«Ну, сударыня, какую прелесть выгодно подчеркивает этот платок? Я полагал, будто он маскирует всего лишь манду, а обнаруживаю хер? Сперма! Что за клитор! Убирайте, убирайте эту вуаль…» Невыразимо, женское белье на вот этом.
Трансгрессия семейного запрета состоит в искажении терминологической чистоты схемы родства, когда одно-единственное означаемое (такой-то индивид, например девушка по имени Олимпия) получает в одно и то же время несколько тех имен, тех означающих, различие которых общественный институт в других случаях тщательно сохраняет, асептически предохраняя от всяческого смешения: «Олимпия… соединила, — говорит монах-кровосмеситель из Сент-Мари-де-Буа, — тройную честь быть сразу и моей дочерью, и моей внучкой, и моей племянницей». Иначе говоря, преступление состоит в трансгрессии семантического правила, в создании омонимии: противоестественный акт исчерпывается в противоязыковой речи, семья теперь — не более чем лексическое поле, но эта редукция ни в коей мере не является пустой: она гарантирует всю скандальность наиболее мощной из трансгрессий, трансгрессии языковой; совершать трансгрессию означает именовать помимо лексического разделения (а это последнее и есть основа общества, на тех же основаниях, что и классовое разделение).

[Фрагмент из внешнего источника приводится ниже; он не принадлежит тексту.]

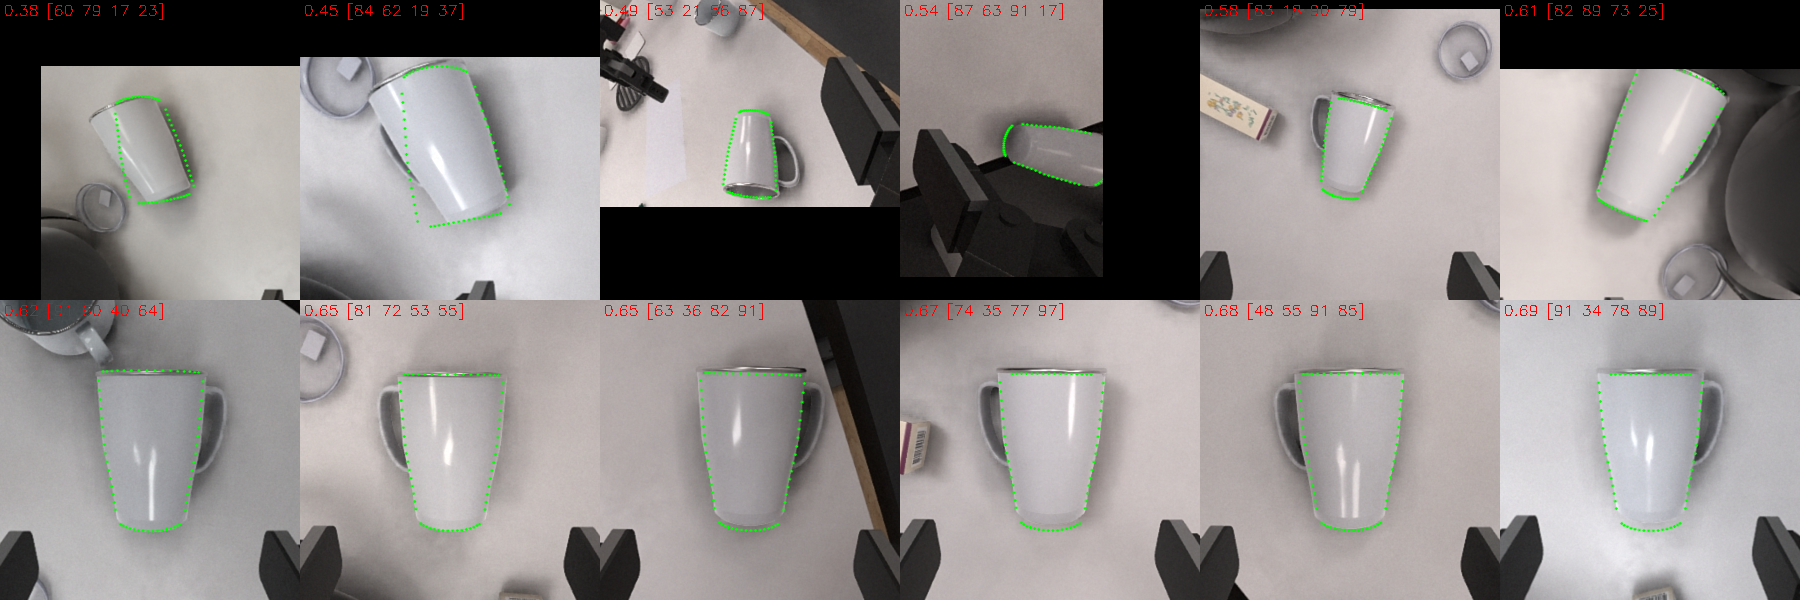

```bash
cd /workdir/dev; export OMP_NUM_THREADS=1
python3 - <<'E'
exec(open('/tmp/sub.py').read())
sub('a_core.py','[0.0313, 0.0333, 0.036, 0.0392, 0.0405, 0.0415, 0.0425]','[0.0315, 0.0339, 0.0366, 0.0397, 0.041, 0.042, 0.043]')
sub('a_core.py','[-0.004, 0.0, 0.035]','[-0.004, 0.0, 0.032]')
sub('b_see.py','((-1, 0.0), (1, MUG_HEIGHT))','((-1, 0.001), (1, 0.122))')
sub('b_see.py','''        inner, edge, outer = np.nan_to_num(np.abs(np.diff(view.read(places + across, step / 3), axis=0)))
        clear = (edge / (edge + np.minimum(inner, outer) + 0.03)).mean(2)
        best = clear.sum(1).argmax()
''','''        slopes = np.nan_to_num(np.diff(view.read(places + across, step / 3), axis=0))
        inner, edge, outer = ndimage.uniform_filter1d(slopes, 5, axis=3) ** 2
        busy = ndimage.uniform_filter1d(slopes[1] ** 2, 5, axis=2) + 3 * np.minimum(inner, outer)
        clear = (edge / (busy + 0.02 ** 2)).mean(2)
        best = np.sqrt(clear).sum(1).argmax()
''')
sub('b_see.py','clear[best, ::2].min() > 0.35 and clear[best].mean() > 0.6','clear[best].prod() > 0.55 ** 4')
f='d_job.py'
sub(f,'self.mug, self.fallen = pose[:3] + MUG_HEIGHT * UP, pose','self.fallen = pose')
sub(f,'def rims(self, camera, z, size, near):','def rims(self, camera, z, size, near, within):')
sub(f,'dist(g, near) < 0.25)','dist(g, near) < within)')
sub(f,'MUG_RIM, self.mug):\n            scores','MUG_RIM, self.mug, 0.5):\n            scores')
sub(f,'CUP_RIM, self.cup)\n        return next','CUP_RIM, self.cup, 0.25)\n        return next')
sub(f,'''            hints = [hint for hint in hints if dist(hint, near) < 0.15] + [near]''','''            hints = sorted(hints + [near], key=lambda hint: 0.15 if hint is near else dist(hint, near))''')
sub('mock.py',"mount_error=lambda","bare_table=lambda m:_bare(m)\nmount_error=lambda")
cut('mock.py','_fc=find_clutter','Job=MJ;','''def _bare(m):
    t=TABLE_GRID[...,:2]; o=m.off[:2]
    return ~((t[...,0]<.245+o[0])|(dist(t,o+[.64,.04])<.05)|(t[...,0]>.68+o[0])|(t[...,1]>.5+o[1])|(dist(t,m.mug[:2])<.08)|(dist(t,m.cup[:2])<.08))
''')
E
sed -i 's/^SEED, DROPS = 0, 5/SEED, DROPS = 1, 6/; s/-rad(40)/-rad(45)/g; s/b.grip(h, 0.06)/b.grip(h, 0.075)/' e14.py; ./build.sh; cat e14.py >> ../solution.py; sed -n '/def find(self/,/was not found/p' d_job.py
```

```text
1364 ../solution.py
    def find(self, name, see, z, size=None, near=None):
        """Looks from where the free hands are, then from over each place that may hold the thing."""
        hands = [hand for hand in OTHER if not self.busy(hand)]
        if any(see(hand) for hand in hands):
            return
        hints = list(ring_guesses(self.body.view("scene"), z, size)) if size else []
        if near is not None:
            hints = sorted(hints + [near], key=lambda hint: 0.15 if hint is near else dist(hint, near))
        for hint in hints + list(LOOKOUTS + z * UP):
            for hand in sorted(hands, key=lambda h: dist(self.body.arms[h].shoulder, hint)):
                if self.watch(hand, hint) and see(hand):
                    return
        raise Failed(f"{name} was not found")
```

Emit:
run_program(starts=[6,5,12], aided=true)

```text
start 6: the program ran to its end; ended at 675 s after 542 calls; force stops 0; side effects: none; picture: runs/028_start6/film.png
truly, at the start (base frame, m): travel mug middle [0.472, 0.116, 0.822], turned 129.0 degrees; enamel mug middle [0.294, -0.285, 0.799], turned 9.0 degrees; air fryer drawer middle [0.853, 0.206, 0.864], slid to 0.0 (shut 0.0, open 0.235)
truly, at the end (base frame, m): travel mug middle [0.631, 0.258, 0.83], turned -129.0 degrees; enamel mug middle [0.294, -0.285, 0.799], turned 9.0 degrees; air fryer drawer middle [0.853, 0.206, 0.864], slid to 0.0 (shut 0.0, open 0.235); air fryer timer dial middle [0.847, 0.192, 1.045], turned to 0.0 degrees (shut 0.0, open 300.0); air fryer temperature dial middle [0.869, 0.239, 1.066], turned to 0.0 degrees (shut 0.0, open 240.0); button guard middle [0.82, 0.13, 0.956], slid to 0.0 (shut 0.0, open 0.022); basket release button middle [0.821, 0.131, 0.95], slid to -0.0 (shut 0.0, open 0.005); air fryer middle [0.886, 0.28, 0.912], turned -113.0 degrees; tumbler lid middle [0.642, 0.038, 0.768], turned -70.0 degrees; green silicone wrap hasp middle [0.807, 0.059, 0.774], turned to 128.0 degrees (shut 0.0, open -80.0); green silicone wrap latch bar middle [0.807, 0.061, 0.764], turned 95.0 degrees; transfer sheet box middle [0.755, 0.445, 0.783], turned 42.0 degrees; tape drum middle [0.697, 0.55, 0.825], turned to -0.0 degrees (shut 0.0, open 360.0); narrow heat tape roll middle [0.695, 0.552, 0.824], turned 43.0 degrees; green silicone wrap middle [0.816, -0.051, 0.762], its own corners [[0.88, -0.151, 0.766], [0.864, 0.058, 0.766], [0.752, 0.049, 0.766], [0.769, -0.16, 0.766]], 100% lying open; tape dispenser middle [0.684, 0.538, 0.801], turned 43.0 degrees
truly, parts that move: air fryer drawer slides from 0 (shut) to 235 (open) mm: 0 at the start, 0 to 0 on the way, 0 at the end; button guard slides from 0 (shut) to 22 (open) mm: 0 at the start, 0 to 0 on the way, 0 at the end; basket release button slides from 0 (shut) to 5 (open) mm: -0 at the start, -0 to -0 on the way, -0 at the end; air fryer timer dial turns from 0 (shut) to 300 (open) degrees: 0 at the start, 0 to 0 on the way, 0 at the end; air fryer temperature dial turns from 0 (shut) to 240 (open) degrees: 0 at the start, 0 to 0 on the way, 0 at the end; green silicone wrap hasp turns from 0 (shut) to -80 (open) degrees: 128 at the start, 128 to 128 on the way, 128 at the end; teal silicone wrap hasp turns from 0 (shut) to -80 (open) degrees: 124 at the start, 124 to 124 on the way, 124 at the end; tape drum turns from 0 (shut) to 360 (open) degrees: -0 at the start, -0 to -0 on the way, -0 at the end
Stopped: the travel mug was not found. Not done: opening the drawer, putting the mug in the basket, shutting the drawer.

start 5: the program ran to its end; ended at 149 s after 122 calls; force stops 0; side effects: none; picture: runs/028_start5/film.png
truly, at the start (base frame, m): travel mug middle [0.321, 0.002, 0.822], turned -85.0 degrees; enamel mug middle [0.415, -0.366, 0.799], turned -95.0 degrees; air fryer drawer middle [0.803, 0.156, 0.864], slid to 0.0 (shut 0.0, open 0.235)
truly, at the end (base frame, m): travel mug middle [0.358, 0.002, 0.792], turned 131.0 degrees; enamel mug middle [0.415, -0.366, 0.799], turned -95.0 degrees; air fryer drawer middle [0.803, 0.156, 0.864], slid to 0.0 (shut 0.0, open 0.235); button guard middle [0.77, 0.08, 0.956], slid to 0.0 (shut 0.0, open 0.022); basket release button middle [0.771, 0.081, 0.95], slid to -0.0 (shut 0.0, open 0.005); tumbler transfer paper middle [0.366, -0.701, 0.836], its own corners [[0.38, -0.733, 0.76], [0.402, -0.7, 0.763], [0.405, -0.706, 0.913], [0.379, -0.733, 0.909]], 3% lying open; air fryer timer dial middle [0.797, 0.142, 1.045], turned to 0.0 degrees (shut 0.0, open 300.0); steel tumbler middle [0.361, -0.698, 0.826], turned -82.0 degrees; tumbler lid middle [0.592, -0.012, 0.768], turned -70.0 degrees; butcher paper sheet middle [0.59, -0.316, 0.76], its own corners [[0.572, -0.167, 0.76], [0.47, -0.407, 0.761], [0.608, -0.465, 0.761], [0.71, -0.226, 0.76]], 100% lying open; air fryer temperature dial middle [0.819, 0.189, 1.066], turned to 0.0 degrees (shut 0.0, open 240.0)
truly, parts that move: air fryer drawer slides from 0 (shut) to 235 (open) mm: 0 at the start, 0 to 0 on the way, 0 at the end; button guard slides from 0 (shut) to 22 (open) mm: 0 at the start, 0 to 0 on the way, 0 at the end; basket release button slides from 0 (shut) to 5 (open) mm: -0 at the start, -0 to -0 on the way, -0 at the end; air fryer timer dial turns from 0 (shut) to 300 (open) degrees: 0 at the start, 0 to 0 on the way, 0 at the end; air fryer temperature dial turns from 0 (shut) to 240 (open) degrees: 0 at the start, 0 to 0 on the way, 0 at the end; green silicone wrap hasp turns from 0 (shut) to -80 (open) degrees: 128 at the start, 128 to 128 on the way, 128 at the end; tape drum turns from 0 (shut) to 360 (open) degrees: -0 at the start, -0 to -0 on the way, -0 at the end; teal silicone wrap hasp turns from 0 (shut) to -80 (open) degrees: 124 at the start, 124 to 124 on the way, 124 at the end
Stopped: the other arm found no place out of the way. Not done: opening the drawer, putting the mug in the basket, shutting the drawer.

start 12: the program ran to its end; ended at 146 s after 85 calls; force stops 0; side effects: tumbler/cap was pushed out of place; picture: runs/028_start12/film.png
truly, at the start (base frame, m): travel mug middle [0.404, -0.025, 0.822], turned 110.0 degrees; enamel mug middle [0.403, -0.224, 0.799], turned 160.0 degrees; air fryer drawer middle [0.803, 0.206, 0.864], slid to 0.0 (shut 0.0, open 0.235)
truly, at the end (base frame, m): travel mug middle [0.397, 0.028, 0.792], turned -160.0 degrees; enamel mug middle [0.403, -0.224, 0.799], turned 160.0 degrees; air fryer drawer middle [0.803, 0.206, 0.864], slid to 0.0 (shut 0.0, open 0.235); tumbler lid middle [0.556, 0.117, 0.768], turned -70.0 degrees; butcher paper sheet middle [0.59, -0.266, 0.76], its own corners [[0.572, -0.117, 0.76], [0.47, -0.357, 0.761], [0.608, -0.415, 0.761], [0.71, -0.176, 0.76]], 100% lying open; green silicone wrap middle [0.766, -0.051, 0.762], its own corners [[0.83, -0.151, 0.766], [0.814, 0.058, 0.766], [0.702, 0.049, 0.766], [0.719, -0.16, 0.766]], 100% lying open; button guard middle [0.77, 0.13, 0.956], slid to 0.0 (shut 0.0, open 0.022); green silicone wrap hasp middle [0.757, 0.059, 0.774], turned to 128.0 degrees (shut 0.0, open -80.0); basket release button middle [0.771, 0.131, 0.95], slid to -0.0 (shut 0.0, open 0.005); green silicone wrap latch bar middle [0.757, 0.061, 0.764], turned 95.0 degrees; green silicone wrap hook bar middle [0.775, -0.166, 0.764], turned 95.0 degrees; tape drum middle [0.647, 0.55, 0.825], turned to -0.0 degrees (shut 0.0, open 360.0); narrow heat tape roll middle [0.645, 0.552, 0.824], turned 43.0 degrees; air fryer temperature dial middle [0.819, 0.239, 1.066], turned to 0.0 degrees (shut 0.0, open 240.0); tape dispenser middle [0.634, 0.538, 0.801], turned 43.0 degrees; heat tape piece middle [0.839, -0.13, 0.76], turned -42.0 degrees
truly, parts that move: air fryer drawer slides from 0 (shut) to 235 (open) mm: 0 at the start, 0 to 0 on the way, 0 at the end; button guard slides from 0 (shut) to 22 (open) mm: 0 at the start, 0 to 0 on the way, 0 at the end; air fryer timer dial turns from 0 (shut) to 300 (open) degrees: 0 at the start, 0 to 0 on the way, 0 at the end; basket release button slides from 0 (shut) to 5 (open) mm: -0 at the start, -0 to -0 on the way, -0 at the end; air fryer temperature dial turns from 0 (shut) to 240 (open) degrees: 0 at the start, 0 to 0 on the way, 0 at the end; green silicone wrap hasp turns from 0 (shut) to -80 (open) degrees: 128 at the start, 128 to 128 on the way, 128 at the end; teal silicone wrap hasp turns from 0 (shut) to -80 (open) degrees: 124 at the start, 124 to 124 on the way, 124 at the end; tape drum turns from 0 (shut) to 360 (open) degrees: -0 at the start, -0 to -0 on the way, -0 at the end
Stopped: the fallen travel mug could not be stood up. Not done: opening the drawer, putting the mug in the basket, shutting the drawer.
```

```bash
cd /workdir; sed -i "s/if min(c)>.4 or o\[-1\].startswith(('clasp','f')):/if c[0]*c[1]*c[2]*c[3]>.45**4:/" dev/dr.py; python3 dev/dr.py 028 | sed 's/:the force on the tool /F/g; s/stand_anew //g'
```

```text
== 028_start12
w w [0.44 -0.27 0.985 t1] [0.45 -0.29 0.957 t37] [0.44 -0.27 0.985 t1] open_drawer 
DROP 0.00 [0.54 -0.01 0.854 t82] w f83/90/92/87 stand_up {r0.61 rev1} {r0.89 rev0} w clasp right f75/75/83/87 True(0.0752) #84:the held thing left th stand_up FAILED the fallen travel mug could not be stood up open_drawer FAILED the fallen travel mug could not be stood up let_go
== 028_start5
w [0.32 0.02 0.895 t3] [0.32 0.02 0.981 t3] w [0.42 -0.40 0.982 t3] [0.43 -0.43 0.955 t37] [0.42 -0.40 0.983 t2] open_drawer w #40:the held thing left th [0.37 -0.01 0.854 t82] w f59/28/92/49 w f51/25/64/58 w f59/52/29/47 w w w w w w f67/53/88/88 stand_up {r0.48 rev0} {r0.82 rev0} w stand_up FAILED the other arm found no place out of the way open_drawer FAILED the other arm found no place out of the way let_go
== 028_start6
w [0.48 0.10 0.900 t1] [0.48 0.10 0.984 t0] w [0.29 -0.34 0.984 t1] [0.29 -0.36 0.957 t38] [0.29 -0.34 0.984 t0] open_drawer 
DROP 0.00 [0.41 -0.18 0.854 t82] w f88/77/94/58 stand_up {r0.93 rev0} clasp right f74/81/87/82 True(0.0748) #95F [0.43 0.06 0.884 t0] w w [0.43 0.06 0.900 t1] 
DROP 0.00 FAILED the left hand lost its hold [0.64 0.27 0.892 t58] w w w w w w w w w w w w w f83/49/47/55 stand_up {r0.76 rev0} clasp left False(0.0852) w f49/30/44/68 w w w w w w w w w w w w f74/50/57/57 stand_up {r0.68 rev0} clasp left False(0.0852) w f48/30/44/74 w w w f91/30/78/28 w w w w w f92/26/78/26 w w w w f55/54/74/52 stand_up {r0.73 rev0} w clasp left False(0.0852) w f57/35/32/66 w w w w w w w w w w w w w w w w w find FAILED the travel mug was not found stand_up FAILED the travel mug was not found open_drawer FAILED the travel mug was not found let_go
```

Семья определяется на двух уровнях: ее «содержания» (аффективные и социальные узы, признание, уважение и т. д.), над которым насмехается либертен; и ее «формы», сети номинативных — и тем самым — комбинаторных связей, которые либертен обыгрывает, считая наилучшим их подтасовывать и производить над ними синтаксические операции; на этом-то втором уровне, согласно Саду, и происходит изначальная трансгрессия, та, что вызывает упоение непрерывным изобретением, ликование по поводу непрестанных сюрпризов: «Он рассказывает, что знавал человека, трахнувшего троих детей, которых он имел от собственной матери, из коих одна была дочь, выданная им замуж за единственного сына, так что, вздрючив сию последнюю, он вздрючил свою сестру, дочь и невестку, а также заставил своего сына поиметь его сестру и тещу». Тем самым трансгрессия предстает как сюрприз в именовании: полагать, что сын будет супругой или мужем (в зависимости от того, содомизирует ли папаша Нуарсей своих отпрысков или подвергается содомизации с их стороны), вызывает у Сада то самое восхищение, что охватывает и прустовского рассказчика, когда тот обнаруживает, что сторона Германтов и сторона Свана объединяются: инцест, как и обретенное время, — это всего лишь словарный сюрприз.
Запад превратил зеркало, о котором он всегда говорит исключительно в единственном числе, в сам символ нарциссизма (символ Я, преломленного единства, сосредоточенного тела). Зеркала (во множественном числе) — это совсем другая тема: либо два зеркала ставятся друг к другу анфас (образ из дзен-буддизма), так что не могут отразить ничего, кроме пустоты; либо же множественность рядом поставленных зеркал окружает субъекта круговым изображением, и тем самым устраняется вся суматоха. Либертены любят проводить оргии посреди отражений, в нишах, уставленных зеркалами, или в группах, перед которыми ставится задача умножать один и тот же образ: «Засаживают в зад итальянцу; четыре голых женщины окружают его со всех сторон; обожаемый им образ воспроизводится тысячью различных способов перед его либертенскими глазами; итальянец облегчается»; двойное преимущество этой последней диспозиции — в том, что она уподобляет субъектов — мебели (садовская тема: у Минского столы и кресла играют роль девушек) и повторяет частичный объект, тем самым закрывая, затопит либертена светозарной и текучей оргией. Тогда и создается поверхность преступления: домашнее пространство представляет собой простыню разврата.
Язык разврата зачастую бывает чеканным. Это язык, подобающий Цезарю или Корнелю: «Друг мой, — говорю я молодому человеку, — вы видите всё, что я сделал для вас; пора вознаградить меня за это. — Чего вы требуете? — Ваш зад. — Мой зад? — Вы не будете обладать Евфремией, пока мое требование не будет удовлетворено». Кажется, будто мы слышим старика Горация: «Чего бы вы хотели, чти бы он сделал с этими троими? — Пусть умрет». Тем самым — сквозь Сада и благодаря Саду — проступает риторика: машина желания; существуют фантазмы языка: краткость, сжатость, взрывной характер, падение, словом — чеканность; это один в упомянутых фантазмов (слово, которое сойдет и для медали, и для фальшивой монеты, и для шампанского, и для молодого повесы): это удар, воспламеняющий надпись; оргазм, который завершает фразу на вершине удовольствия от нее.